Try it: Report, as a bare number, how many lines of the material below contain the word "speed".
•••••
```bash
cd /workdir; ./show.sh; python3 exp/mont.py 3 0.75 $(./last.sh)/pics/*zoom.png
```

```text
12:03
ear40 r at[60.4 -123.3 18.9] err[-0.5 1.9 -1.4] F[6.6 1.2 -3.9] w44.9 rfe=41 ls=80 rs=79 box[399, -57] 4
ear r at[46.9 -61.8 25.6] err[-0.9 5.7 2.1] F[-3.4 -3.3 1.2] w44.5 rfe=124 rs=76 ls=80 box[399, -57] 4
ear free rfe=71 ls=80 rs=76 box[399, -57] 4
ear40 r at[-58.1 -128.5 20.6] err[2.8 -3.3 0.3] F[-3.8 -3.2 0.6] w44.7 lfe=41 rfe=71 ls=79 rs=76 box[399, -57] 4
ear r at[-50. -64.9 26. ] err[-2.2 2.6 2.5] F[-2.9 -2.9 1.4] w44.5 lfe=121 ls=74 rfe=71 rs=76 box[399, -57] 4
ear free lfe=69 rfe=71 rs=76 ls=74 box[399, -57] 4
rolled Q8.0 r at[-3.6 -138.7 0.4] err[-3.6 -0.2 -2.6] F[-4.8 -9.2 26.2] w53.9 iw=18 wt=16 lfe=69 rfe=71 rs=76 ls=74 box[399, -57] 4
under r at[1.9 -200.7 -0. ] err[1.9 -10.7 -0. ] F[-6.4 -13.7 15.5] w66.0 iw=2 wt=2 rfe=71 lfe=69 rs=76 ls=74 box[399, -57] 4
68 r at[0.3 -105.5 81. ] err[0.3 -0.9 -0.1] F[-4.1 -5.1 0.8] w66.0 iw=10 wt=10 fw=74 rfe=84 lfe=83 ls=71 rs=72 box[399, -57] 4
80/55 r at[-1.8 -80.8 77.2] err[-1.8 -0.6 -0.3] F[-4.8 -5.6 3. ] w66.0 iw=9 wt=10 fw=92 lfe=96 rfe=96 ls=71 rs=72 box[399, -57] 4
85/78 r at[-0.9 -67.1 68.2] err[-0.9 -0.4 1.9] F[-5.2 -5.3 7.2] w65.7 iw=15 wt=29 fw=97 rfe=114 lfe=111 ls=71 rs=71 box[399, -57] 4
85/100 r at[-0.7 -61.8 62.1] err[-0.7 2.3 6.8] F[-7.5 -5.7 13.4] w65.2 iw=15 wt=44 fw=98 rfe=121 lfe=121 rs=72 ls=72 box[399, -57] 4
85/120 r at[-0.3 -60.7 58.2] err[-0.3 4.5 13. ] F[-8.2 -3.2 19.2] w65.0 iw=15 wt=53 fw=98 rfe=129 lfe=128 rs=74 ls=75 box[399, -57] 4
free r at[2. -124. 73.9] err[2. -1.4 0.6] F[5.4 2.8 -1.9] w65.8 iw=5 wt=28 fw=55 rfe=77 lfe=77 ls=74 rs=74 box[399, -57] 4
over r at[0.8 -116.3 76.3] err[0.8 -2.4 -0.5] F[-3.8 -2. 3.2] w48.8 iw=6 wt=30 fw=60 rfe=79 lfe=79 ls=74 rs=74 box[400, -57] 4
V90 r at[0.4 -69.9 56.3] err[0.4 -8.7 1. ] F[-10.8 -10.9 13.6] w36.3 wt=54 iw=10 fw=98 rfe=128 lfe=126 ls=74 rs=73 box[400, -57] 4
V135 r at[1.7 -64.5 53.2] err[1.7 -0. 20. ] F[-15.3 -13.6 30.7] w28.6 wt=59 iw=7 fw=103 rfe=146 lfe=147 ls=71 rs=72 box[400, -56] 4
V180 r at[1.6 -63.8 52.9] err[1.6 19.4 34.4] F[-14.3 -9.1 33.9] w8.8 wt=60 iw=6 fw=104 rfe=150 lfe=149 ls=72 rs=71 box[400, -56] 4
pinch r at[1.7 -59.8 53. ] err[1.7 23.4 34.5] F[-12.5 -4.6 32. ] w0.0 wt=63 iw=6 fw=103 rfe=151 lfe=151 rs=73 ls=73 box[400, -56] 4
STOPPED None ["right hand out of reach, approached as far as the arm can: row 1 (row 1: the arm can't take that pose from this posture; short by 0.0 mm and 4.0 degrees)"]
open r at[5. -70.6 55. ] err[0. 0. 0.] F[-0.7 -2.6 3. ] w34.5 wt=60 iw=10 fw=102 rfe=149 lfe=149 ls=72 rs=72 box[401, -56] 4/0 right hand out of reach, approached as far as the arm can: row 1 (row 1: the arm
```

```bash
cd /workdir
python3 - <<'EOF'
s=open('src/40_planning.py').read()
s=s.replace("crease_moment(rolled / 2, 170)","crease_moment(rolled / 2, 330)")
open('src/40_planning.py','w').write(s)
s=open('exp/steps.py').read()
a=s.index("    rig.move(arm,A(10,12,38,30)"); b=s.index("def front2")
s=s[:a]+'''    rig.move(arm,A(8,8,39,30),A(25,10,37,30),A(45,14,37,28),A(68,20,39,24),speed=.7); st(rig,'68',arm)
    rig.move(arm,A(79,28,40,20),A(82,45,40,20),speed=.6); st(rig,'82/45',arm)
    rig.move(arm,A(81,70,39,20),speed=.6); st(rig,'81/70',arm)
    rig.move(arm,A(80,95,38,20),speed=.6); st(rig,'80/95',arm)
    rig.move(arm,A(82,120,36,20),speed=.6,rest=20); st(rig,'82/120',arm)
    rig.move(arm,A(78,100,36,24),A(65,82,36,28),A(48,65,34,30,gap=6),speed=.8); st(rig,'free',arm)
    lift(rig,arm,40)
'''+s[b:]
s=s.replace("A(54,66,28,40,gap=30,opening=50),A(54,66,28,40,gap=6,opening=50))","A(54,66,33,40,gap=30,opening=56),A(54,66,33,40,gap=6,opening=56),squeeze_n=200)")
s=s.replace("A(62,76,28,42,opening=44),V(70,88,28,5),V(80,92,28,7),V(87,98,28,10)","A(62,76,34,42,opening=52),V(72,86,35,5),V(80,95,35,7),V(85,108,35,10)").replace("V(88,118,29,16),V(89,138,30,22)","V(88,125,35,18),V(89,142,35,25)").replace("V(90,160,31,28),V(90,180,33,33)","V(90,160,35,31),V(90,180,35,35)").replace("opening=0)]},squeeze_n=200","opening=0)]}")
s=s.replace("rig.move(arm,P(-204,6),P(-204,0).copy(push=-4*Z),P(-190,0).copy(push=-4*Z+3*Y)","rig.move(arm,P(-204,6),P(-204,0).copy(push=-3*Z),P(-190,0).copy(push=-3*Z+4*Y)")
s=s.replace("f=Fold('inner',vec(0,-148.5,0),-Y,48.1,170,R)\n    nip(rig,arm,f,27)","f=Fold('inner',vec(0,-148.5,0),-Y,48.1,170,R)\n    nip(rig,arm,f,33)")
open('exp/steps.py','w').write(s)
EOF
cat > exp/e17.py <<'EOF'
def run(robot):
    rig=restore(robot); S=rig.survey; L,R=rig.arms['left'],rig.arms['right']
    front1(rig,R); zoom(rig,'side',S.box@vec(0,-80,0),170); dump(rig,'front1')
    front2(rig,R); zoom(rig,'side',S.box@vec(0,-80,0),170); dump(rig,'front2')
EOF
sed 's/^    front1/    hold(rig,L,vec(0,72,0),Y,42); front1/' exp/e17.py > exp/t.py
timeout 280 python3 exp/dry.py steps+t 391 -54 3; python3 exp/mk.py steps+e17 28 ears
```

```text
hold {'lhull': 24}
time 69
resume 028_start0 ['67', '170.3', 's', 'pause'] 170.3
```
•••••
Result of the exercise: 6